Yeah. I don't want to say I got dragged into it, but the things I did the Roots kind of dragged me into that. You know? They heard my stuff without me... [Laughs]. I didn’t even let anybody hear my stuff. I wasn’t letting anybody. I played it for this one person, and I gave it to somebody and they played it for this other guy. Next thing I know, I was in the studio listening to the stuff with them.
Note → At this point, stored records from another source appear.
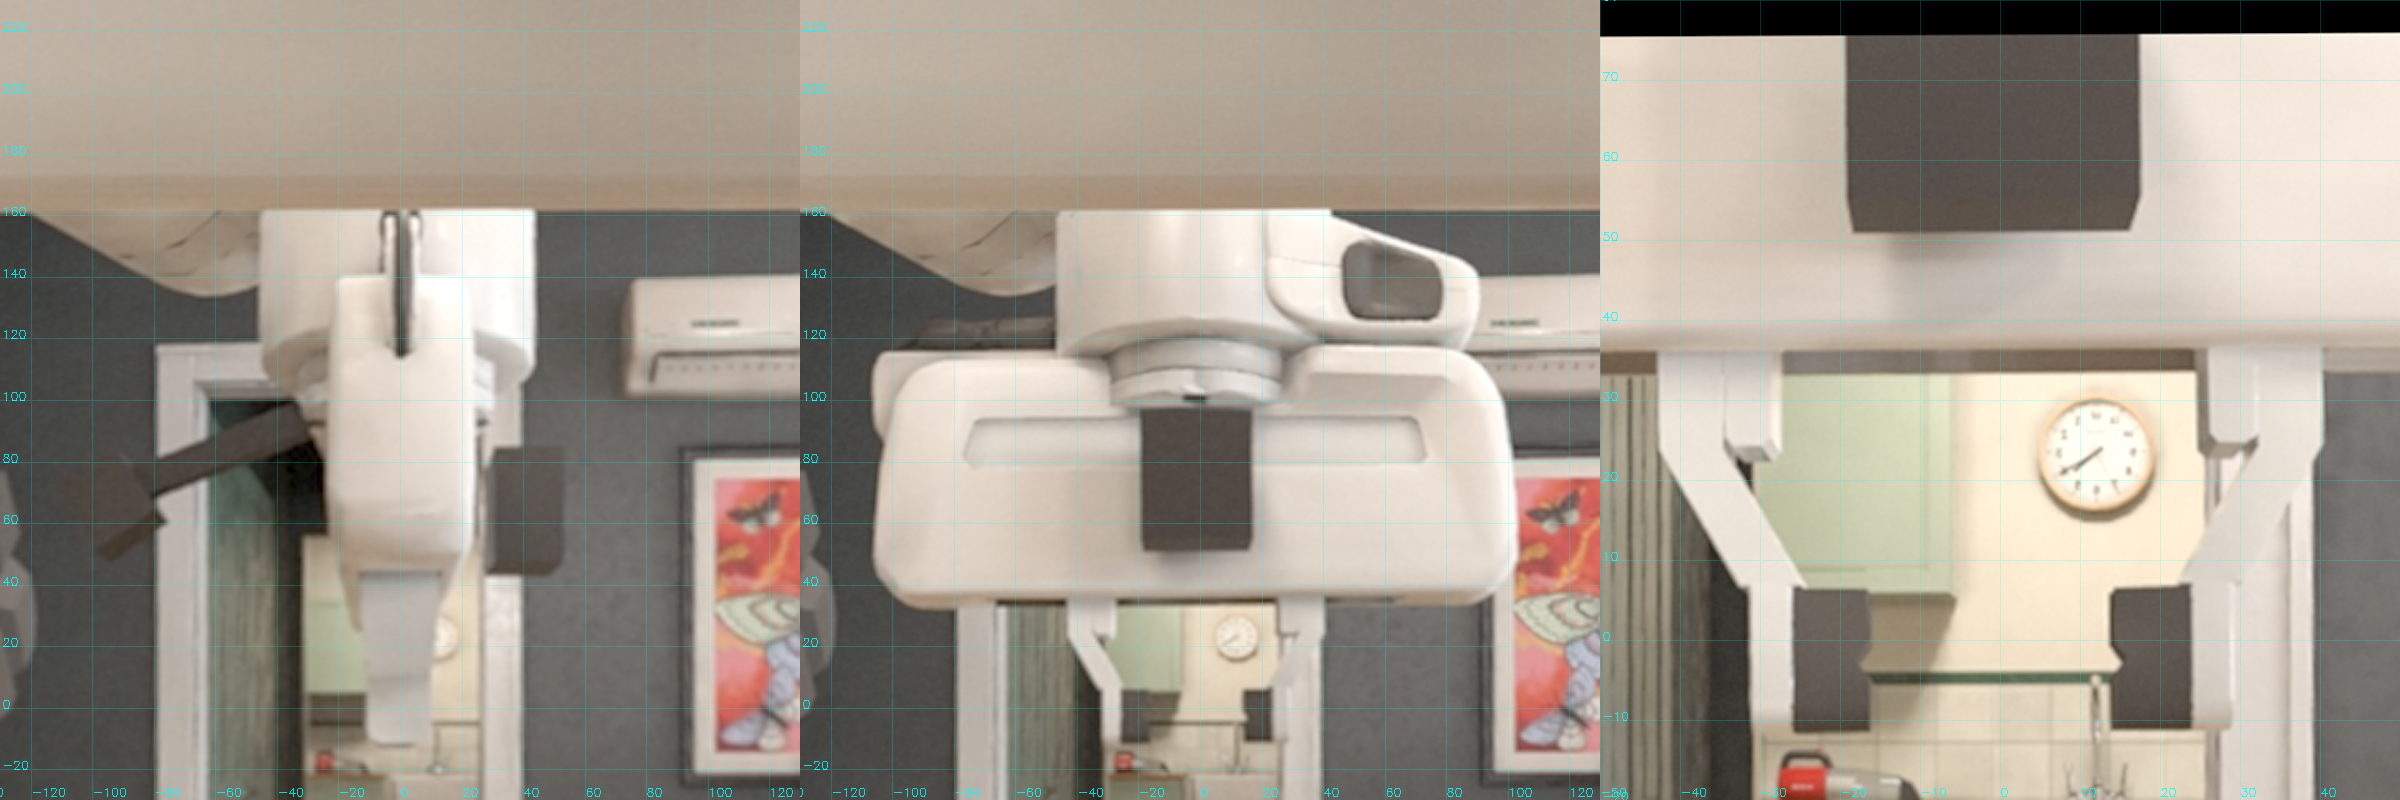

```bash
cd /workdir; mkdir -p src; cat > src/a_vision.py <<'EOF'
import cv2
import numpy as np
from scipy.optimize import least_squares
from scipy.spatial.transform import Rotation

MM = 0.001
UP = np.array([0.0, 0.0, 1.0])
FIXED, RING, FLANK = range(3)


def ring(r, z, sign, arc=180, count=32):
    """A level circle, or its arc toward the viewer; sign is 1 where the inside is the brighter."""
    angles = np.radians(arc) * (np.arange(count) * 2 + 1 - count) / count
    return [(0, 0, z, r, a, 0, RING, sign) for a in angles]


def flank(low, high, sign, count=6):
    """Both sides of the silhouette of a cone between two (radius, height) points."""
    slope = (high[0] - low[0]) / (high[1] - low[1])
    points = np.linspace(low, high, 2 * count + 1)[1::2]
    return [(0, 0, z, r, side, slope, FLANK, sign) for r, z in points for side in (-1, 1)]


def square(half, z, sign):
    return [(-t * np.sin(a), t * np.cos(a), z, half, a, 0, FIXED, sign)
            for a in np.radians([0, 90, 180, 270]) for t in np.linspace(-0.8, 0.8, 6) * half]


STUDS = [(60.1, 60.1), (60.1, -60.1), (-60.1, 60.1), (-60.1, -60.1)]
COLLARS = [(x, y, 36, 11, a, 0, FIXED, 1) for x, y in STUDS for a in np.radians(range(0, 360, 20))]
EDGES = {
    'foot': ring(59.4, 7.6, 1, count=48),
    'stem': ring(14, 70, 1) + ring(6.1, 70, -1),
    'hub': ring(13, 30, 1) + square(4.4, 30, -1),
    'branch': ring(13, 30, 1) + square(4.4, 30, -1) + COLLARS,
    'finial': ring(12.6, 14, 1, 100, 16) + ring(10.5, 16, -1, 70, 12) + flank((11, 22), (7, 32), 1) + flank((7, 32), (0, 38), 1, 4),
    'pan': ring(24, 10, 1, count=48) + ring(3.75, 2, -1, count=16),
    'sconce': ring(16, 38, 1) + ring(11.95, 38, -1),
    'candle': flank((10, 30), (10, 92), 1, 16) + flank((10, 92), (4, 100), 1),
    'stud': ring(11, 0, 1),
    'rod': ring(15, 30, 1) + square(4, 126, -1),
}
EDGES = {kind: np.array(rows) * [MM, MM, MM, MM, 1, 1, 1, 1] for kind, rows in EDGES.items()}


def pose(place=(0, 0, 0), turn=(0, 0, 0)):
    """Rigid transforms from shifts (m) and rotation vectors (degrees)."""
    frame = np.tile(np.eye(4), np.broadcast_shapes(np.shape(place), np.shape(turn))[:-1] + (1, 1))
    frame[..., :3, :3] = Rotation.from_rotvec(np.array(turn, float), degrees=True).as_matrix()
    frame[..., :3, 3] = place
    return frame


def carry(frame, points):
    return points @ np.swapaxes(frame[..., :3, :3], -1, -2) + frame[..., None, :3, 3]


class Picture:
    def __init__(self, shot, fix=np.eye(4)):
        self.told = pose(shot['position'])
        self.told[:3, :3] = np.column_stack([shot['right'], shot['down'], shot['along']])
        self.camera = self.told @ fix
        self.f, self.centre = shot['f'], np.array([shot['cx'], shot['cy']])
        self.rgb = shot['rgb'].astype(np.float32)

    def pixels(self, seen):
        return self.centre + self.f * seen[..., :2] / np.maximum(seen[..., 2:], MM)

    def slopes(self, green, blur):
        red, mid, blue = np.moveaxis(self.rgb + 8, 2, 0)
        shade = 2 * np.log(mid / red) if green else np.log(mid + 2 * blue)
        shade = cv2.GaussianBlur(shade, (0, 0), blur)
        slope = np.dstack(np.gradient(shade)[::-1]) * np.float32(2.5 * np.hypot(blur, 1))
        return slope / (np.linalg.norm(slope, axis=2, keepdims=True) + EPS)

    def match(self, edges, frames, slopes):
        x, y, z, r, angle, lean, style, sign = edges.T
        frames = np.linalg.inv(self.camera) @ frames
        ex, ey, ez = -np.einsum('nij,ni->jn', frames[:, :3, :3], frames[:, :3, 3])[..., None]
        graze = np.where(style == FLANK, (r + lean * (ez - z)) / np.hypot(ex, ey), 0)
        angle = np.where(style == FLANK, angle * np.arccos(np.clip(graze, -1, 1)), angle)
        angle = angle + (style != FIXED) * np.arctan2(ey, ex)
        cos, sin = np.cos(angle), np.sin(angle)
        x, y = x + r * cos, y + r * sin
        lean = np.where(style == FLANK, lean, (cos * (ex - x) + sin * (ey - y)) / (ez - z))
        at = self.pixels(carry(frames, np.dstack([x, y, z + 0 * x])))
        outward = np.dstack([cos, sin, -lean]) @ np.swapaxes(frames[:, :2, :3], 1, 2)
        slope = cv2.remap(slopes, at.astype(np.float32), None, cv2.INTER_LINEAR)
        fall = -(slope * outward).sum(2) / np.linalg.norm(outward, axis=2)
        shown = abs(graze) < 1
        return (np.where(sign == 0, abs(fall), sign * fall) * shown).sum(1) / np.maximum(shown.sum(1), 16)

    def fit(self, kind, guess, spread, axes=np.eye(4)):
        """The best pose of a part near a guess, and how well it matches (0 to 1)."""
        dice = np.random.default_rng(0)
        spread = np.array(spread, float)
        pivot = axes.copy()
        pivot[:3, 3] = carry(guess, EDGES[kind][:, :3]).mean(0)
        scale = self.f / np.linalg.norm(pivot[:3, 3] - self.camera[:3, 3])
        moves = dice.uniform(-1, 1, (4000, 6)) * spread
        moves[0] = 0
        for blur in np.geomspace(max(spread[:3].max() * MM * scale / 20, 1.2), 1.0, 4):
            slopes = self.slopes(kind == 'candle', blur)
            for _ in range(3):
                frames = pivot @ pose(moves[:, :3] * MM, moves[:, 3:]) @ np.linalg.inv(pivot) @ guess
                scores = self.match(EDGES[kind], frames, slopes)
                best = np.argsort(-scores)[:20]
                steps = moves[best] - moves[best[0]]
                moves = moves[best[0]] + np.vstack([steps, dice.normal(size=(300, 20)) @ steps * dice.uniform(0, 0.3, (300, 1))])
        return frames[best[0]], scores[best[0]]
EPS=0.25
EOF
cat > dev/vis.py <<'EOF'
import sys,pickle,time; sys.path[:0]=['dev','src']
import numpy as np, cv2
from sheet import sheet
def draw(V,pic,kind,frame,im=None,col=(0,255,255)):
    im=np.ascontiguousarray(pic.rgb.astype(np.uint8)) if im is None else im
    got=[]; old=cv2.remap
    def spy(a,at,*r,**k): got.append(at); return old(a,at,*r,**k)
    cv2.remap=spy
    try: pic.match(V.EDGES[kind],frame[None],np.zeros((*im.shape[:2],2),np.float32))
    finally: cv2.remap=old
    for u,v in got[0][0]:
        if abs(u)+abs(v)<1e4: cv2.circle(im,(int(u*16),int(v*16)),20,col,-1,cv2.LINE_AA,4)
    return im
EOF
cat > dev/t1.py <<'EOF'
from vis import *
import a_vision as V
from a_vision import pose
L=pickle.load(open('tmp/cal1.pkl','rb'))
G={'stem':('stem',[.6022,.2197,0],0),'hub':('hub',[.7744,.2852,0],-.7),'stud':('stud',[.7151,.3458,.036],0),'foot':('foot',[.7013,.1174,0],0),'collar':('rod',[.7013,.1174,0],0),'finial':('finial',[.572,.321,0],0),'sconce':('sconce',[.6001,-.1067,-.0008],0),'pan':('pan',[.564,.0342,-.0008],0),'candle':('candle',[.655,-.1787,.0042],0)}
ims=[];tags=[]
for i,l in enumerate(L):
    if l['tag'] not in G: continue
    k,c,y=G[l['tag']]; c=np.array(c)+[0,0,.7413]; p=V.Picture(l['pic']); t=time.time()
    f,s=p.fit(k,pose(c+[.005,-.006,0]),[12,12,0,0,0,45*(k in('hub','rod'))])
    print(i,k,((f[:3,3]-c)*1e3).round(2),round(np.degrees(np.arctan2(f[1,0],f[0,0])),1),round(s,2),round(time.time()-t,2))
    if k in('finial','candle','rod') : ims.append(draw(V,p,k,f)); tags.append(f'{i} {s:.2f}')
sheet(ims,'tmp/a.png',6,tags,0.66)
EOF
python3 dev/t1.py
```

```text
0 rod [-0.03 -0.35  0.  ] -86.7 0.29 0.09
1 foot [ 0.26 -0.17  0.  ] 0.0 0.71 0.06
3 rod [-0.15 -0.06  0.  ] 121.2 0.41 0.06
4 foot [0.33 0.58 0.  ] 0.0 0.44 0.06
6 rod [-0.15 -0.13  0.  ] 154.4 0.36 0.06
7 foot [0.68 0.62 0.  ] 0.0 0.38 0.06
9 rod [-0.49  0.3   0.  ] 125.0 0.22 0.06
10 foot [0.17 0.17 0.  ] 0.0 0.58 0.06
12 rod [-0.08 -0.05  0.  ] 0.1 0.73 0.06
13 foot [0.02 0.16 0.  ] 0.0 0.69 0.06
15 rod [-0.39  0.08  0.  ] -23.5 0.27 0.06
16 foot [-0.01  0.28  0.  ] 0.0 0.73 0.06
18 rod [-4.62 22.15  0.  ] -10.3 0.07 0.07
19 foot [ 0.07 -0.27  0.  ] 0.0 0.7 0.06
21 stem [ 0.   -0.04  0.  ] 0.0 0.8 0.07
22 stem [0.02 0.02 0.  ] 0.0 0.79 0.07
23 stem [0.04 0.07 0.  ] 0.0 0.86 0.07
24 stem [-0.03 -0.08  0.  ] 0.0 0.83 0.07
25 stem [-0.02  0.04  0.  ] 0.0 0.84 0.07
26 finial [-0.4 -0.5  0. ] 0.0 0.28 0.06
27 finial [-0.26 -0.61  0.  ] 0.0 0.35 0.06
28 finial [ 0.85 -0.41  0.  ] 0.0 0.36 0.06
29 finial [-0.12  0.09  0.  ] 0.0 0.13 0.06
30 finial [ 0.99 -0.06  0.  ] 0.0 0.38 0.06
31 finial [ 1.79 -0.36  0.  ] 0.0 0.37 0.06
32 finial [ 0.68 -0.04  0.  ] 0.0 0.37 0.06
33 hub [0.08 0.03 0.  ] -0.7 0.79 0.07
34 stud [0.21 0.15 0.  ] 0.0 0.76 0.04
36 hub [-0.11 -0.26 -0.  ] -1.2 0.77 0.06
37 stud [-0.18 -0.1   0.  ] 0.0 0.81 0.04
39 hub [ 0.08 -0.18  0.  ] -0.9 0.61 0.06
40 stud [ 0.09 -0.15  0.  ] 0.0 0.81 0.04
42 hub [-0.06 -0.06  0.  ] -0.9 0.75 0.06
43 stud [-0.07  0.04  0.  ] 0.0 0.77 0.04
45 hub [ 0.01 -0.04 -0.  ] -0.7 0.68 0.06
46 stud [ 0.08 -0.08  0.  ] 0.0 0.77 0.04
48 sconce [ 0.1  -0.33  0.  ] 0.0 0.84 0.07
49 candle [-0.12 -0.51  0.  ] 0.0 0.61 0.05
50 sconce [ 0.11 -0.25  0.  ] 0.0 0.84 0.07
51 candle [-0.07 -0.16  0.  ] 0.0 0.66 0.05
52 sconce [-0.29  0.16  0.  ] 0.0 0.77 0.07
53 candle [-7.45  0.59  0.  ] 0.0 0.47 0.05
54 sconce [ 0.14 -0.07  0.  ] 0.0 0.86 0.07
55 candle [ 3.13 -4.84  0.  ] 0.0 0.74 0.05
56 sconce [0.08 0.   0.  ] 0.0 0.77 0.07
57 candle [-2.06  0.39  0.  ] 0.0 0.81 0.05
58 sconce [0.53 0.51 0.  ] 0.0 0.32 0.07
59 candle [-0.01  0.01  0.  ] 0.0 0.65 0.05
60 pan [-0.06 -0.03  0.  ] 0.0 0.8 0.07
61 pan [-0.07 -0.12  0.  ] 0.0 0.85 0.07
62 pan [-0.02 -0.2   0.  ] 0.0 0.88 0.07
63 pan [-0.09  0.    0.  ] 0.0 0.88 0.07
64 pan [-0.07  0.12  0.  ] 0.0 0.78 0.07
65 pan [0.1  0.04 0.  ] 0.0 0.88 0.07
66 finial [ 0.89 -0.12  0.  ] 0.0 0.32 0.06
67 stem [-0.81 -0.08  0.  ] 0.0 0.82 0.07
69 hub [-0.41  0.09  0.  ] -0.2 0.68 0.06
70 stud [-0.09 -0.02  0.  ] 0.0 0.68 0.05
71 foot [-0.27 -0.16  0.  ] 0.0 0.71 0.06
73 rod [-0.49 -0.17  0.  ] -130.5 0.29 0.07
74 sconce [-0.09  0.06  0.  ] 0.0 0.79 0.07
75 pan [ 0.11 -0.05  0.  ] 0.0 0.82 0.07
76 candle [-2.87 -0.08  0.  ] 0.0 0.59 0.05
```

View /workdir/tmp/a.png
And I was like “Man, how did this happen? You like that, huh? Ok.” Another mutual friend introduced me and RJ, and we did a couple songs.

On the one hand it was really liberating because that was when I finally accepted that people want me to sing. Not that I don’t like singing, I love singing, but it took a lot for me to be really comfortable with it. Once I sort of got into with RJ, it was cool because he would just give me stuff like, “Oh, yeah, that’s cool. No, I don’t like that one. This one’s good. Can we switch this up? Turn that around. Double this.” It was cool in a way because I realized how much I really do like making music. Playing with words. Coming up with the melodies, the harmonies. It was like an express lane to the thing I like the most which is creating this story and then embellishing it with harmony. I really enjoy that stuff, and I guess having it isolated like that drove it home to me. At the same time, it left me really eager to go back and re-approach my own stuff.

From a more holistic approach?

Yeah. It helped me sort of clear up in my head exactly what this is and what I should sound like. Also to know exactly what I’m looking for and not really veer off in directions that don’t suit me that well. To just be honest, what I like, or what suits me is a heavily rhythmic kind of guttural. The brain doesn’t come in until the lyrics. And even then it’s like the end [Laughs]. I like myself best when I’m just off the cuff. The feeling is what’s important.

You talked about figuring out what the story is going to be. What would you say the story is for this upcoming project? Listening to some of your music, I feel like it’s about finding out where love fits into this life that we all have and how we live it.

You got it, right there.

Great.  

I think all the music that really connects, that I connect to the most, have at least two messages at once. There’s always a connection to something bigger. If it’s about the girl that left you or whatever, there’s always something bigger that really connects to the larger human struggle or whatever it is. I grew up listening to great artists, and am still growing up listening to great artists, that made great albums. I probably will never be out of the mindset that that’s what defines a great artist: someone who can make a record that’s 30 minutes, 45 minutes, 60 minutes that holds your attention. Illmatic, What’s Going On, all five records Stevie made in the 70s, Nevermind, In Utero... I could go on forever with it.  

I would like to create something for people to remember. Something that they put on and not have to do anything else. You know that listening to an album or a collection of music is an activity? You don’t have to email someone while you’re doing it. You don’t have to throw it on while you clean your room, while you wash the dishes. You can actually just sit there and listen to it, you know? Part of that is, I think, allowing your giddy love song to be next to a song about the military industrial complex which is next to the break up song. I’d like to do something that speaks to all that stuff and whatever is on my mind, rather than playing it safe. I don’t know if that was the answer to your question.